Intervention in Haiti Is Still the Wrong Answer

The U.S. needs to break the pattern of constantly interfering in foreign crises in the misguided belief that our intervention can “help."

The Washington Post is still banging the drum for foreign intervention in Haiti:

Those who called for international intervention following Mr. Moïse’s killing, including this page, have been criticized for overlooking the checkered history of such attempts in the past, including the U.S. Marine Corps’s 19-year occupation of Haiti a century ago, and the United Nations-authorized insertion of U.S. troops by the Clinton administration in the mid-1990s. In this century, a U.N. stabilization force was deployed in Haiti for 13 years, until 2017.

Those interventions were problematic [bold mine-DL]. In the most recent instance, U.N. soldiers sent to Haiti from Nepal were the conduit for what became one of the world’s most severe cholera epidemics, and other U.N. troops fathered hundreds or more babies born to penniless local women and girls, amid credible allegations of rape and sexual exploitation.

Yet for all its unintended consequences, outside intervention could also establish a modicum of stability and order that would represent a major humanitarian improvement on the status quo, and with it, the prospect of lives saved and livelihoods enabled. In the cost-benefit analysis that would attend any fresh intervention, policymakers must be alert to the risks, but also to the enormous peril of continuing to do nothing.

Like their previous editorials calling for military intervention in Haiti, this one waves away the destructive consequences of previous interventions as if they don’t matter. They were “problematic”! I suppose that’s one way to describe an occupation that violently suppressed rebellions by committing atrocities against the civilian population and imposed a system of forced labor on the country, but it shows that the Post editors are so fixated on this idea of intervening in Haiti that they don’t mind minimizing and whitewashing one of the most shameful chapters in U.S.-Haitian relations. Even if we allow that a military intervention today would would not be as harmful as that one was, that doesn’t mean it would do much good or that it would be welcomed by the Haitian people.

It is not enough to gesture at the unintended consequences of previous interventions. The burden is on the interventionist to anticipate the potential pitfalls and risks of this intervention and to explain how those can be avoided or kept to a minimum. The Post’s argument doesn’t begin to pass that test. Instead we get a variation on the old “do something” theme: doing “nothing” (i.e., not intervening militarily) threatens “enormous peril” while intervention promises stability and order.

The preferences of the Haitian people receive no serious consideration in the Post’s editorial. There is no acknowledgment that most Haitians do not want outside intervention. Many of them don’t want outside intervention because they remember what previous interventions have done to their country. Some don’t want it because they believe that Haitians should solve their own political problems without outside interference.

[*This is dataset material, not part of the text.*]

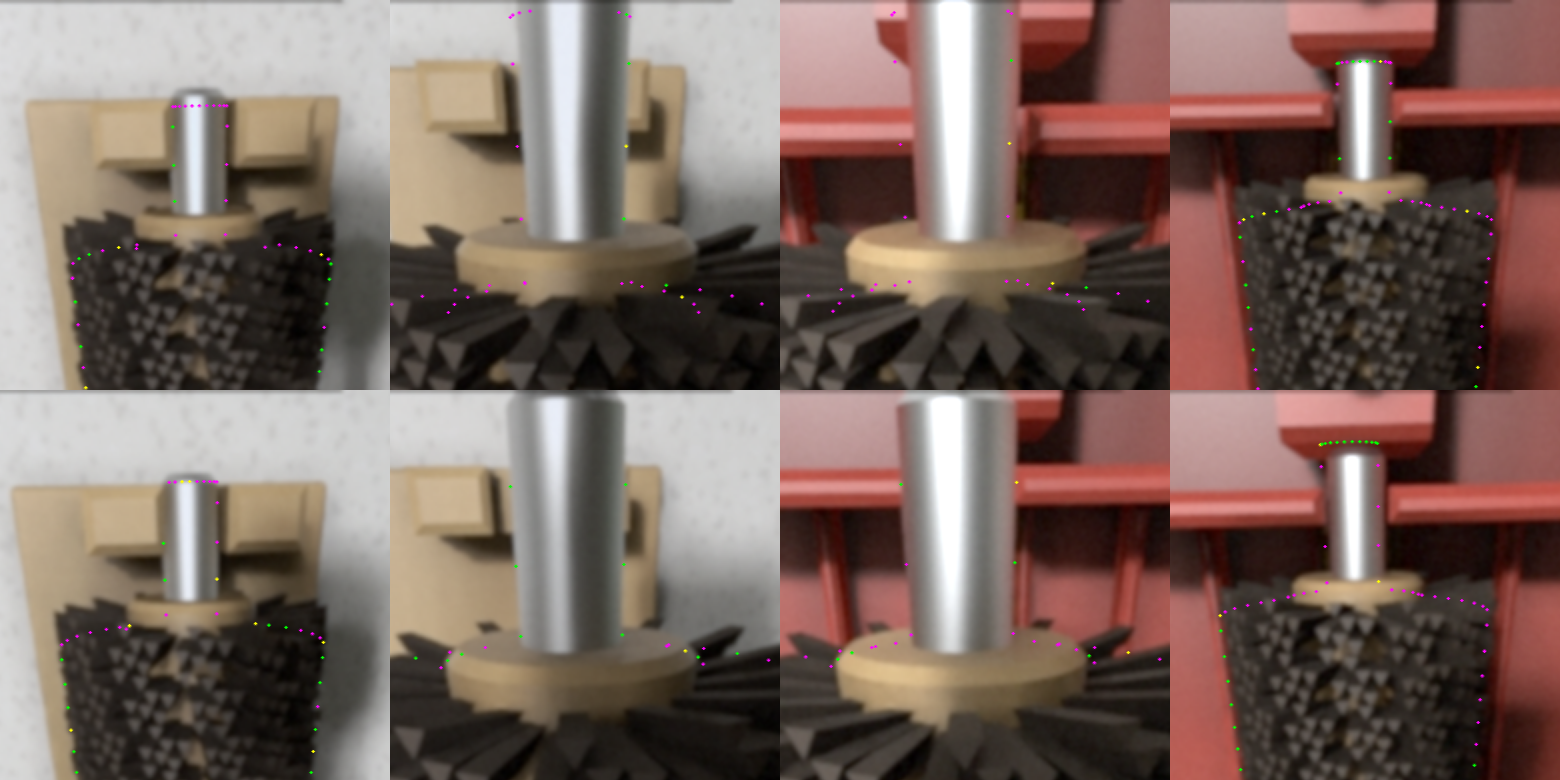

There is likewise no acknowledgment that many Haitians resent how foreign governments have interfered in their politics and propped up abusive leaders for decades. The U.S. needs to break the pattern of constantly interfering in foreign crises in the misguided belief that our intervention can “help,” and Haiti needs the U.S. to break the pattern of repeatedly meddling in their affairs. As I have said before, listen to the Haitians opposed to outside intervention and respect their wishes.